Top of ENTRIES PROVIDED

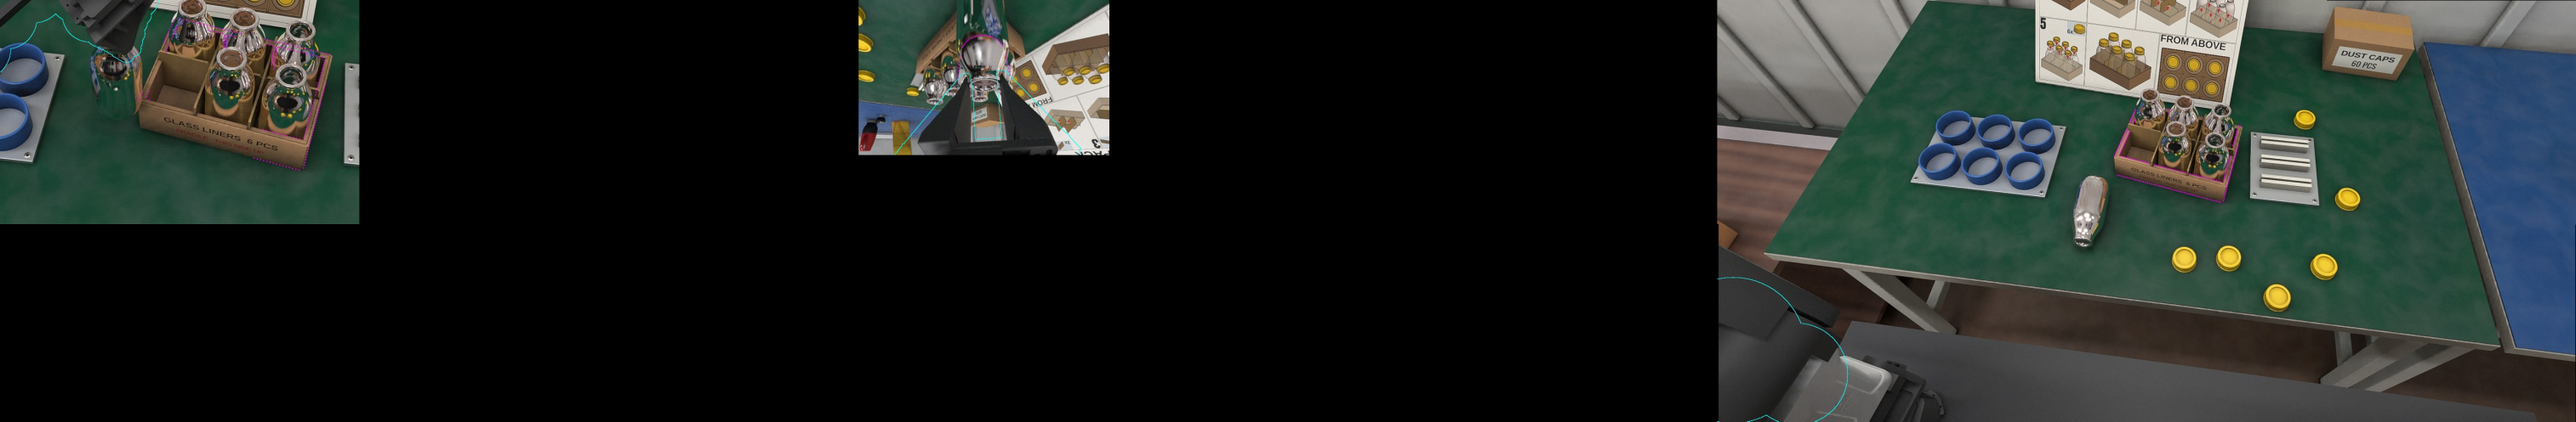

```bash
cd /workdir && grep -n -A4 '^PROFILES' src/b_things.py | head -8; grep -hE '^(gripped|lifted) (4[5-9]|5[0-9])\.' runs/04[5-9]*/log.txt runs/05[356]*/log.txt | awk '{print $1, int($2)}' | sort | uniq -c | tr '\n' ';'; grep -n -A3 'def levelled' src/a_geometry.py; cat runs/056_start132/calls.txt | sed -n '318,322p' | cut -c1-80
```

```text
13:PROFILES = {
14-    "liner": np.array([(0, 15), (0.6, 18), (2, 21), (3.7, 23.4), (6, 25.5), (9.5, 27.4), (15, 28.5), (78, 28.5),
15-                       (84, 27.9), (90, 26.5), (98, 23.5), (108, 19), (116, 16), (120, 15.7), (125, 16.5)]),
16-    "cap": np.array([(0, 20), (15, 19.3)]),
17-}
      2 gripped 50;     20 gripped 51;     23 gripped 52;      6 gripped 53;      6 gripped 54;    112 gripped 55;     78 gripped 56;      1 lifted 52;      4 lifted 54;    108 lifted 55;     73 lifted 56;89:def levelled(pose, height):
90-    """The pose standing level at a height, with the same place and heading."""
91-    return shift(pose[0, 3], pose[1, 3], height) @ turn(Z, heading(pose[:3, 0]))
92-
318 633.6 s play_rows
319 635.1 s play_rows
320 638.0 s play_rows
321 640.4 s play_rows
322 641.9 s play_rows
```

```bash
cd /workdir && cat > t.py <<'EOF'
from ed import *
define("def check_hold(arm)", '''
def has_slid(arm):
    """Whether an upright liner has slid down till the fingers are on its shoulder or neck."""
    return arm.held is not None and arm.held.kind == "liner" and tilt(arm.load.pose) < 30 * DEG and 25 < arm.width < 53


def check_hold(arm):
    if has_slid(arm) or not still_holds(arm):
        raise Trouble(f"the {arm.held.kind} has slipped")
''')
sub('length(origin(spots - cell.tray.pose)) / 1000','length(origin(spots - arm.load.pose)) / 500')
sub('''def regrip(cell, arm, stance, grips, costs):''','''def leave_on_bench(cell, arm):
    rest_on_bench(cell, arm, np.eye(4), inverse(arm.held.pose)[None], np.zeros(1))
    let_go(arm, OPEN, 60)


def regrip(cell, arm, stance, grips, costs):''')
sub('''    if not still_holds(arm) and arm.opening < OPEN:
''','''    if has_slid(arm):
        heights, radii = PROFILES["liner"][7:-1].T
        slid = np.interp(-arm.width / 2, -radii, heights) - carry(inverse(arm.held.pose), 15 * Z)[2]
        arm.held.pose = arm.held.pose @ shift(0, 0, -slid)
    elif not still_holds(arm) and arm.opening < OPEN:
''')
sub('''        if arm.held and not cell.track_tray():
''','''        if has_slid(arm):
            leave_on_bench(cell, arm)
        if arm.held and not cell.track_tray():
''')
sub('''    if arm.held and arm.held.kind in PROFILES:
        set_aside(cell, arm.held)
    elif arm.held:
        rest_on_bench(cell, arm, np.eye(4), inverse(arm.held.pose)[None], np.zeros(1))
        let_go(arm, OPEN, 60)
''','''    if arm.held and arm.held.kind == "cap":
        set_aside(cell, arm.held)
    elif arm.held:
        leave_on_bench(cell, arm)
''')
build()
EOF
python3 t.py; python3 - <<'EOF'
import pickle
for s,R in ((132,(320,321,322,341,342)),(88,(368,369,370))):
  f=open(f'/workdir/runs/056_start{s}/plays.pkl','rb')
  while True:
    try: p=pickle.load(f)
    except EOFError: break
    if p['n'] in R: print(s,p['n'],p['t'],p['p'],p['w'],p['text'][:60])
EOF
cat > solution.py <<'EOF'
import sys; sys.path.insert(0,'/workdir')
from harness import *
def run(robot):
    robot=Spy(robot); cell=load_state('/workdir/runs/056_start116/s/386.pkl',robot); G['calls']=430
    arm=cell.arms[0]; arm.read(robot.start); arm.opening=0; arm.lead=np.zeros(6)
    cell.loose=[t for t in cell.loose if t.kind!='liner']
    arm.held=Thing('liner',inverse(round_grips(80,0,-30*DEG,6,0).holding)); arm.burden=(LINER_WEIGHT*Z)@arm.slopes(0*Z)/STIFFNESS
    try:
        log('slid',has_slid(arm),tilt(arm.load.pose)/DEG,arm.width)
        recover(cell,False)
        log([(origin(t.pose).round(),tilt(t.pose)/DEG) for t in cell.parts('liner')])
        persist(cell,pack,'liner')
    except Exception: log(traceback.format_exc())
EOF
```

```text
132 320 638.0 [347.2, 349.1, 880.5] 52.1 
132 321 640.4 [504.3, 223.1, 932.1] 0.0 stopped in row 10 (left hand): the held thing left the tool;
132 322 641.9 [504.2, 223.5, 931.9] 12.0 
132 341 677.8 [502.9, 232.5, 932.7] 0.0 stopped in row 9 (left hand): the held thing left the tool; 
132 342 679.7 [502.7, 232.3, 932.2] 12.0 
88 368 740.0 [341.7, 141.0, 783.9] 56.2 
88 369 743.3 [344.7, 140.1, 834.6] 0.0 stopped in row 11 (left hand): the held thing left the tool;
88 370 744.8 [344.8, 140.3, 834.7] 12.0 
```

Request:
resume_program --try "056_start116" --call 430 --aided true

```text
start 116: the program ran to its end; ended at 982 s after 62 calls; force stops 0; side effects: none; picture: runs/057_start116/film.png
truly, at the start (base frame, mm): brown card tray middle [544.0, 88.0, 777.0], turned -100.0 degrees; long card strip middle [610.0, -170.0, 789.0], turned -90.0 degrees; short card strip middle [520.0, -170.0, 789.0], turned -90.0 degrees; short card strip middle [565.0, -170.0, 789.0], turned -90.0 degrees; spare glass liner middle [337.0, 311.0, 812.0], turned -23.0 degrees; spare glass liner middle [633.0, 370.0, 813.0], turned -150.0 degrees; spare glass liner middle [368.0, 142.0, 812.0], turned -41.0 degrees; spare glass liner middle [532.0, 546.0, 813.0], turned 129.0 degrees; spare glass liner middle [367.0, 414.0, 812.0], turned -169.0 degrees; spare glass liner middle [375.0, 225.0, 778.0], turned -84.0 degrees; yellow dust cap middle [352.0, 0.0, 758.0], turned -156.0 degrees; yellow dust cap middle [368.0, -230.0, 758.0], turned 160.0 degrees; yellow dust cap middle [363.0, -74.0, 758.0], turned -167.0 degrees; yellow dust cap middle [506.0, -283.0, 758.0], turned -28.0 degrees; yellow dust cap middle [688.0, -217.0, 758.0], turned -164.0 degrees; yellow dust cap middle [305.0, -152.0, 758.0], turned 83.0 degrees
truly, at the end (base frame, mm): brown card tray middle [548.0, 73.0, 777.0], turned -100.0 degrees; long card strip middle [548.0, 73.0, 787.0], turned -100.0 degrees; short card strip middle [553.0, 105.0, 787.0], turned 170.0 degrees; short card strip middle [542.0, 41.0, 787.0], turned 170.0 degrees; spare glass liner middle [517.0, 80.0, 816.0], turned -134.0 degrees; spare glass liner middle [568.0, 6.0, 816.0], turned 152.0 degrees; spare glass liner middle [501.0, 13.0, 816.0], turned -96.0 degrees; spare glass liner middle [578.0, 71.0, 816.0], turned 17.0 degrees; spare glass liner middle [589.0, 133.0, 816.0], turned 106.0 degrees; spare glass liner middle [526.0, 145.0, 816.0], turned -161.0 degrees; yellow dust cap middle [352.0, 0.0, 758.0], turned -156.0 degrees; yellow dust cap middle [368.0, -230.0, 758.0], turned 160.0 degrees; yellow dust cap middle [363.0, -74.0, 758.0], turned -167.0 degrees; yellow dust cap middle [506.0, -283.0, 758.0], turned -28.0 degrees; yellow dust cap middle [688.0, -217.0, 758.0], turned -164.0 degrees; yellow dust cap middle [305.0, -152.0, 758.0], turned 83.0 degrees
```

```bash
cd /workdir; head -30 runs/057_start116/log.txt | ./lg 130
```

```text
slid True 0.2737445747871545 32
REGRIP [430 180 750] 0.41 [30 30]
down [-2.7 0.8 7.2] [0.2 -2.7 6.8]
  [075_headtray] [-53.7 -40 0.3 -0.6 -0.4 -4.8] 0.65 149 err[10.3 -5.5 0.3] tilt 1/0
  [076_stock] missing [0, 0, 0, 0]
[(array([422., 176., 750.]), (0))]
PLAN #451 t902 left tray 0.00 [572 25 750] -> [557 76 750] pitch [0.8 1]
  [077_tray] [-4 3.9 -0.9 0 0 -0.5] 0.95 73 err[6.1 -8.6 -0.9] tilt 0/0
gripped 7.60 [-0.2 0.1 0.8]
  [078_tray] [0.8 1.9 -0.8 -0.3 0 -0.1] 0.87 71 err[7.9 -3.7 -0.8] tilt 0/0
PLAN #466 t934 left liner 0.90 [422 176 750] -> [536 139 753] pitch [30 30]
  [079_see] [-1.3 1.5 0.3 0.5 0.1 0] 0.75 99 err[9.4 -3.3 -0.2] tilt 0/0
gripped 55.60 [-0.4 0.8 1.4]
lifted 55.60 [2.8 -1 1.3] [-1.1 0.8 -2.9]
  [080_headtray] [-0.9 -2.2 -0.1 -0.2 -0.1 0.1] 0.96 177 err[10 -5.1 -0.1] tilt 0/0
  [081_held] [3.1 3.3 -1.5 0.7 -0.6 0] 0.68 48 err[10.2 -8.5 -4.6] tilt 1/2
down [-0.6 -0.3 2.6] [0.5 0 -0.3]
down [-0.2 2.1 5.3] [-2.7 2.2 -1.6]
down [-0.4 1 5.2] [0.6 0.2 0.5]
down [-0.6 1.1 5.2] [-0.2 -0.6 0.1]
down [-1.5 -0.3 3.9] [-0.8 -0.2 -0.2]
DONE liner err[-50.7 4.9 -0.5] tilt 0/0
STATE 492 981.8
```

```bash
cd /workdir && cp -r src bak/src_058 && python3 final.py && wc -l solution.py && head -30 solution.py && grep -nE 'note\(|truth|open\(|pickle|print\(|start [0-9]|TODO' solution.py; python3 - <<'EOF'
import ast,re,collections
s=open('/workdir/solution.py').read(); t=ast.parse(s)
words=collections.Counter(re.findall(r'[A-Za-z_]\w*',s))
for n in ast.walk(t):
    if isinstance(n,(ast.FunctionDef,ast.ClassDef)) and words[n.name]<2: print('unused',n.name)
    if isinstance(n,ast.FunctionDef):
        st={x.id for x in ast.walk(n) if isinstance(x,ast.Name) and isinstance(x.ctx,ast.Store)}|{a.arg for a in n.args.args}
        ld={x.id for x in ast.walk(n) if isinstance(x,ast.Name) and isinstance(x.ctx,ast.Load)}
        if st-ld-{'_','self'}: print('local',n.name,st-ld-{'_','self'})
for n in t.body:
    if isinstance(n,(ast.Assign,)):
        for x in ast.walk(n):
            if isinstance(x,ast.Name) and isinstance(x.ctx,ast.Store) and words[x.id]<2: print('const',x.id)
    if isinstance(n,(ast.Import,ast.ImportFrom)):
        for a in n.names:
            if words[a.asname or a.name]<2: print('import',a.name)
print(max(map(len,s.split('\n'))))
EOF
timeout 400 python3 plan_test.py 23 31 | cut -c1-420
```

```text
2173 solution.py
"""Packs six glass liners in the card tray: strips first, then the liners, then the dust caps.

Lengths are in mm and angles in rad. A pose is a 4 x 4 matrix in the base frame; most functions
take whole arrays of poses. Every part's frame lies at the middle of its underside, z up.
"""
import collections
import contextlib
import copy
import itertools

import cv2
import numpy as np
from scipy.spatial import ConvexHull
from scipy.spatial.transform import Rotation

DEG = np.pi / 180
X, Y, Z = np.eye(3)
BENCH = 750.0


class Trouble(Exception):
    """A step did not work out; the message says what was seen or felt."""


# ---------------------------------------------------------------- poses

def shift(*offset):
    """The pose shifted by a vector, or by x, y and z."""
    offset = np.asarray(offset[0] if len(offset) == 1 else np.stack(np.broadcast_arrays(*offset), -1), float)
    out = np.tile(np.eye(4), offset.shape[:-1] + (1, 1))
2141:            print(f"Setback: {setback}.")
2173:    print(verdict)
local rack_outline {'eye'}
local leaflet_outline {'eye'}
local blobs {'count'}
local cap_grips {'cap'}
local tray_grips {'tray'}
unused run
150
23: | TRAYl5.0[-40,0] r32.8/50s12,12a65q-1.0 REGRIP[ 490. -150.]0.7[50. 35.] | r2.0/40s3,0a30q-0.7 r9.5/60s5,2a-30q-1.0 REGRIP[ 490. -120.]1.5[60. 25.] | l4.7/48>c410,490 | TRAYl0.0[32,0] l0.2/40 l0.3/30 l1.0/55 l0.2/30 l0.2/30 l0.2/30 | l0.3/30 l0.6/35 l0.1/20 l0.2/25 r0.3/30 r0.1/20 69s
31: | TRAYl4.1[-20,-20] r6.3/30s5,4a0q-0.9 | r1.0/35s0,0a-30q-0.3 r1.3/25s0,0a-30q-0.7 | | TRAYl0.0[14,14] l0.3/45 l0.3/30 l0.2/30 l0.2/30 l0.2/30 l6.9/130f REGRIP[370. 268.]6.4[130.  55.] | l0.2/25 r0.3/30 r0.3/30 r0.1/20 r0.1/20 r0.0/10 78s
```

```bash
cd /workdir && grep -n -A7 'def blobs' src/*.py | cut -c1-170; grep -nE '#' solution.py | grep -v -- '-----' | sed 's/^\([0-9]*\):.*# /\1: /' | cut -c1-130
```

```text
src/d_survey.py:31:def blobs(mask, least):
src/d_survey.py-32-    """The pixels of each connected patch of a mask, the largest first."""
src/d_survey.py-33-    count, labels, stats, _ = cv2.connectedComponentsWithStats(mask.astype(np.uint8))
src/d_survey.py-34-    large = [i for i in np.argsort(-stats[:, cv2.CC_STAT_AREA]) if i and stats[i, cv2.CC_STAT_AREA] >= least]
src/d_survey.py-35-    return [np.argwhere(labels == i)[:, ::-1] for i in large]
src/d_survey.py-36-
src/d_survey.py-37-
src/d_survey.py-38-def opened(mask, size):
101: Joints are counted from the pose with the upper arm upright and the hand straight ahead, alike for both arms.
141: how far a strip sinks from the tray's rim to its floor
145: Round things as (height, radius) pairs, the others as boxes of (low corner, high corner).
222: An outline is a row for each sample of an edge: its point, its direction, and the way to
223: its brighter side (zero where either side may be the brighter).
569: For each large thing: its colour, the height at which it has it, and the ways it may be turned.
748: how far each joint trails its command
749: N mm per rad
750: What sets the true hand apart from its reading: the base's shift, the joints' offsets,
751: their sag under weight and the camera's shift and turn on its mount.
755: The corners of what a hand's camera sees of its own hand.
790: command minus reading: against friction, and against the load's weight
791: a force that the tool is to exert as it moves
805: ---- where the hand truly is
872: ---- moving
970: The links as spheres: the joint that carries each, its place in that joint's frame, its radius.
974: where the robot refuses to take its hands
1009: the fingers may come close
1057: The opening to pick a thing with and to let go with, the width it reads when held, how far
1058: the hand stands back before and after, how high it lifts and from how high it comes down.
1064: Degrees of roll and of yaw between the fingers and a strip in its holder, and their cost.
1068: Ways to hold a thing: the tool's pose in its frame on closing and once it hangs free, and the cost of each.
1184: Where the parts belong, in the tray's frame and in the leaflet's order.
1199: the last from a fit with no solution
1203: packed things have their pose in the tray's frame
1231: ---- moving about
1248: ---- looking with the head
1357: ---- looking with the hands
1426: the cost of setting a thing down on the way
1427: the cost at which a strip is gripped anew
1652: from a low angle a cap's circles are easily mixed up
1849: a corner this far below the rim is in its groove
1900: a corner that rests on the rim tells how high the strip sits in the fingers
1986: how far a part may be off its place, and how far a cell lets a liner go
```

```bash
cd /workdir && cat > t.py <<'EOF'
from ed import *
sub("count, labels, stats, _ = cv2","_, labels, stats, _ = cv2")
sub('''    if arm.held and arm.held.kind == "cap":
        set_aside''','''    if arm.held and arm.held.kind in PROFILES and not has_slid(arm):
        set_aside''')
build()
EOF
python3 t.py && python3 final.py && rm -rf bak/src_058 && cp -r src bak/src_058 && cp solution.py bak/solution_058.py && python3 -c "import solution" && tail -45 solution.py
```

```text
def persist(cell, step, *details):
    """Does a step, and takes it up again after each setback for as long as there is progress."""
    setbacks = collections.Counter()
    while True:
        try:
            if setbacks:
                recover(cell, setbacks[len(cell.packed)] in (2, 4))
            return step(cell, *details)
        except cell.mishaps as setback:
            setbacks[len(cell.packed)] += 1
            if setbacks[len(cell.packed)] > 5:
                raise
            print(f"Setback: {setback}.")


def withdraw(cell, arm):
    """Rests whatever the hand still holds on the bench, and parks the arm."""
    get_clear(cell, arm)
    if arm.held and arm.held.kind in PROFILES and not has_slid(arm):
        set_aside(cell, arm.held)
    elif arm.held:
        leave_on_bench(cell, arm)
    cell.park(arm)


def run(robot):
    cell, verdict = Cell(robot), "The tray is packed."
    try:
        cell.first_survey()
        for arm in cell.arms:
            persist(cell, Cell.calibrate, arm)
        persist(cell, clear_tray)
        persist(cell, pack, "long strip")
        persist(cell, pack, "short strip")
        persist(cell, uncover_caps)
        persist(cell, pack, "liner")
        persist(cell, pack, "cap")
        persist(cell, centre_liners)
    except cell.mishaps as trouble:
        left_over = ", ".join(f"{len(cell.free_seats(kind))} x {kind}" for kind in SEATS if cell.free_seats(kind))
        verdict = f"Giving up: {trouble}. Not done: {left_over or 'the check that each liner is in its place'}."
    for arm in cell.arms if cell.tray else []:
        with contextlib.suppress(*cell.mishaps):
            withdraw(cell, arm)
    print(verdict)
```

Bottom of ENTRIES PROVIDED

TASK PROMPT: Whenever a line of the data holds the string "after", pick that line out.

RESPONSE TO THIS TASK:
start 116: the program ran to its end; ended at 982 s after 62 calls; force stops 0; side effects: none; picture: runs/057_start116/film.png
1058: the hand stands back before and after, how high it lifts and from how high it comes down.
    """Does a step, and takes it up again after each setback for as long as there is progress."""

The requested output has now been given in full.